2. Les scénarios d'intervention militaire
Sur un plan strictement militaire, plusieurs responsables ont expliqué à la délégation que la remise en condition des forces américaines imposerait un délai de plusieurs mois. Il s'agit en particulier de reconstituer les stocks de munitions, et notamment les armes de haute précision, et d'effectuer les opérations de maintenance indispensables sur les bâtiments et les avions engagés pour la campagne d'Afghanistan. Divers éléments techniques militent également pour qu'une éventuelle offensive militaire se déroule en hiver, ce qui conduit certains commentateurs à assurer qu'elle se produira au début de l'année 2003 .
Il reste cependant à définir la forme que prendrait cette intervention.
Plusieurs hypothèses ont cours.
La première porterait sur une invasion militaire totale , conçue sur le modèle de l'opération Tempête du désert en 1991. L'Arabie saoudite n'étant pas disposée à autoriser l'utilisation de son territoire pour une telle offensive, les forces terrestres et aériennes devraient agir à partir d'autres bases. Dans ce cas, outre le Koweït, la Turquie serait sollicitée et serait appelée à jouer un rôle très important. Selon les différentes sources, une telle offensive nécessiterait un corps expéditionnaire compris entre 200 000 à 300 000 hommes , soit de quatre à six divisions pour les forces terrestres, de 700 à 1 000 avions et une force navale pouvant compter jusqu'à cinq groupes aéronavals. La constitution et la montée en puissance de ces forces exigeraient trois à cinq mois.
Une deuxième hypothèse, radicalement différente, mise sur une action indirecte s'appuyant essentiellement sur des groupes d'opposition irakiens auxquels les Etats-Unis apporteraient l'aide technique et financière nécessaire. Cette option est généralement écartée compte tenu des précédents échecs de rébellions visant à renverser Saddam Hussein.
À mi-chemin entre ces deux options, une troisième hypothèse vise à reproduire peu ou prou la démarche adoptée en Afghanistan. Des frappes aériennes intensives et précises seraient combinées avec une intervention au sol des forces spéciales américaines agissant en liaison avec des forces terrestres locales opposées au régime en place. C'est avec l'opposition kurde au nord du pays et la communauté chiite musulmane au sud que seraient constituées ces forces locales hostiles à Saddam Hussein.

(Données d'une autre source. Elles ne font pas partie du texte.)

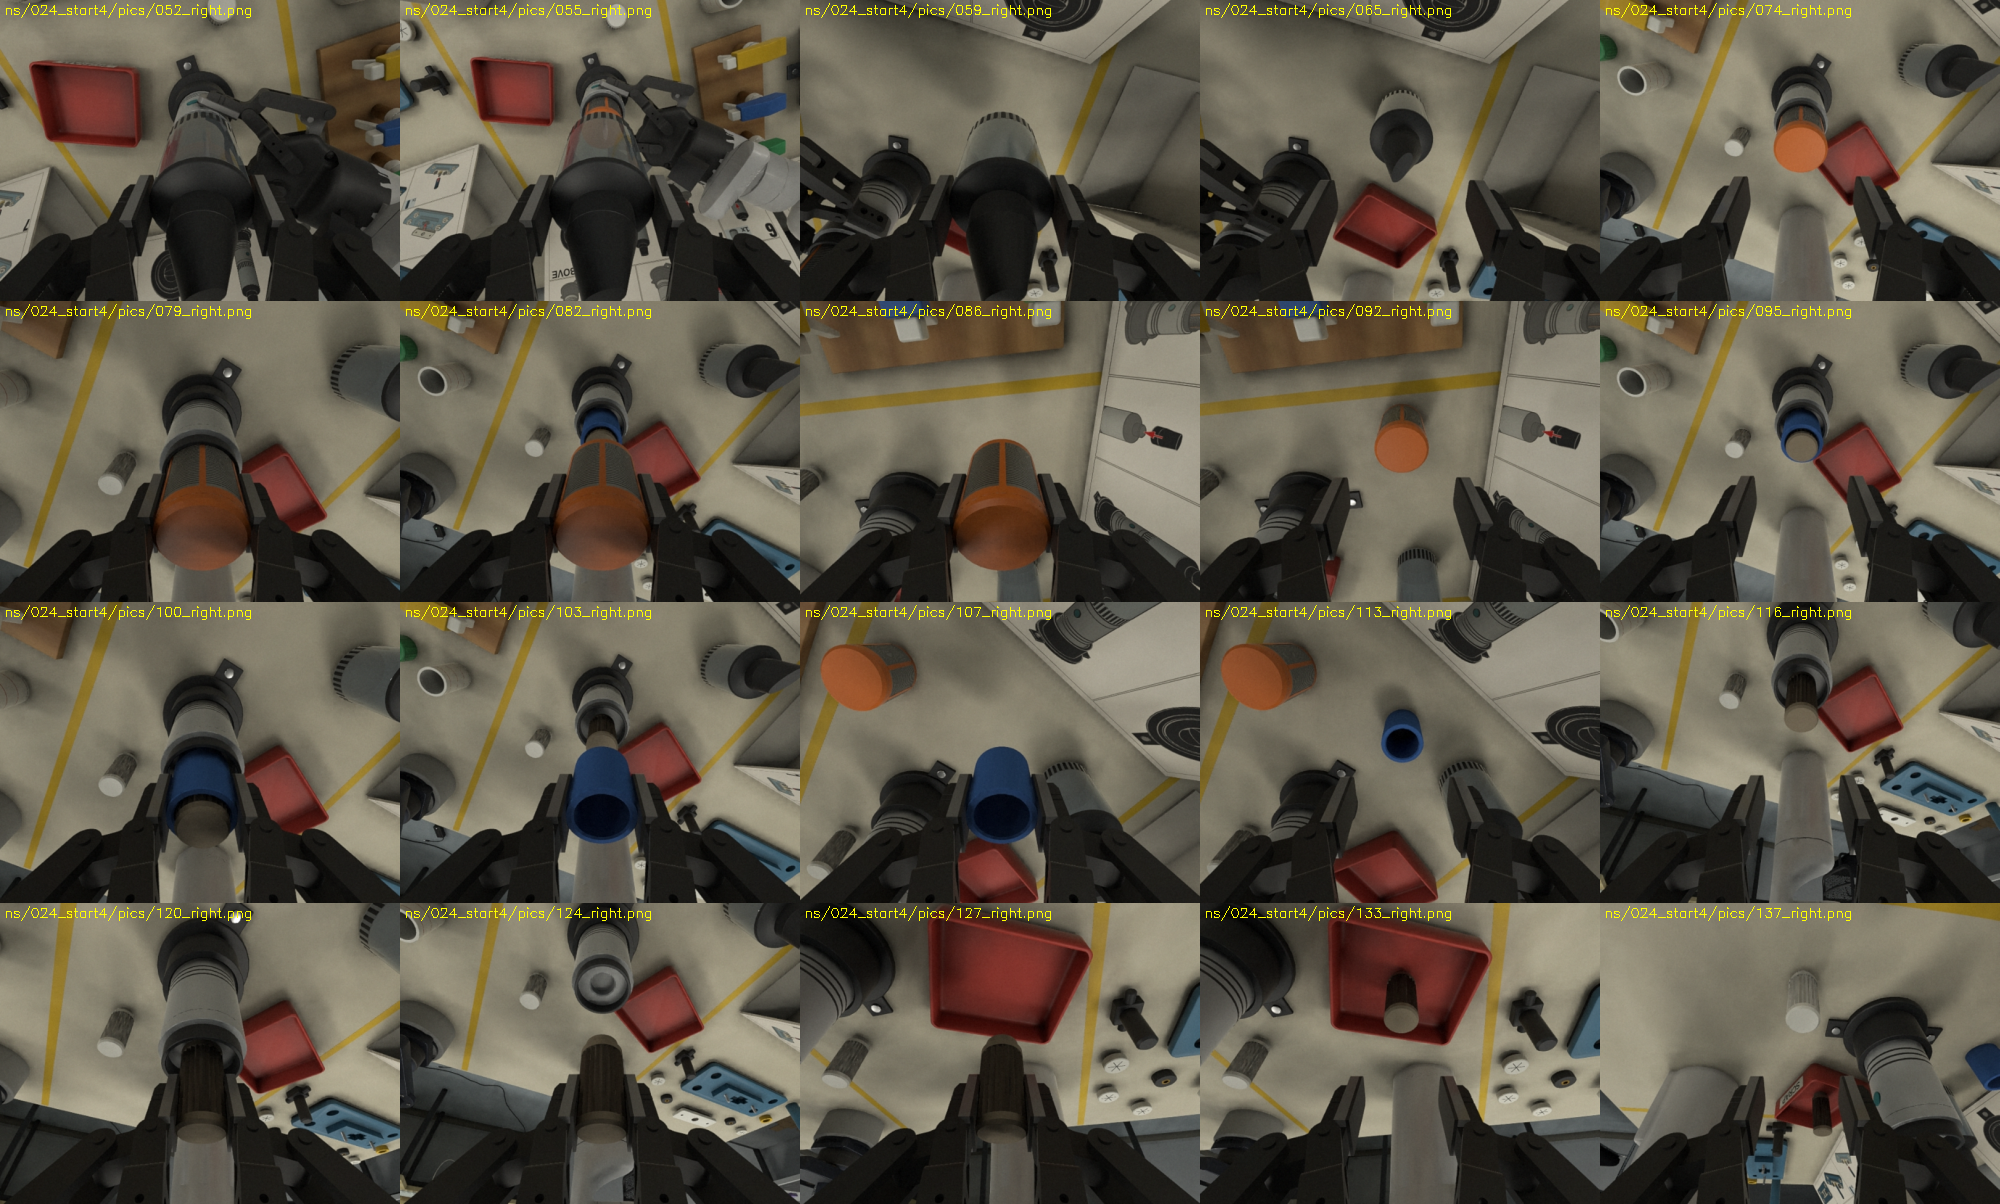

Il semblerait que les Etats-Unis accentuent actuellement leurs efforts pour rassembler et coordonner des groupes d'opposition auxquels se joindraient d'anciens militaires irakiens. Toutefois, beaucoup d'analystes mettent en doute la possibilité de constituer à partir de ces éléments disparates une force crédible, face à l'organisation et à la puissance militaire du régime irakien, ce qui rend également incertain ce scénario intermédiaire.
Pour l'un des experts rencontrés par la délégation, les éléments les plus déterminés à agir parmi les conseillers du Président Bush privilégieraient une intervention engageant un volume limité de forces américaines et sur-évalueraient la possibilité de s'appuyer sur des forces locales. Les responsables militaires, selon une logique compréhensible, mettraient pour leur part l'accent sur les capacités de résistance des forces irakiennes, et considèreraient que si une offensive était décidée, elle devrait au contraire mettre en oeuvre un dispositif américain beaucoup plus étoffé.
Au moment où la délégation s'est rendue à Washington, les conditions d'une intervention militaire contre l'Irak apparaissaient encore en débat.
Mais c'est surtout la mise sur pied d'une alternative politique crédible au régime actuel qui semblait la plus incertaine, alors que les incidences d'un conflit de ce type sur l'ensemble du monde arabe ne faisaient pas l'objet d'une évaluation approfondie.
En supposant qu'une action militaire provoque le renversement de Saddam Hussein, la perspective d'un Irak faible et fragmenté, avec ses communautés chiite au sud et kurde au nord, n'est pas faite pour diminuer l'instabilité dans la région. Sur ce point, la délégation n'a pas obtenu de réponses satisfaisantes.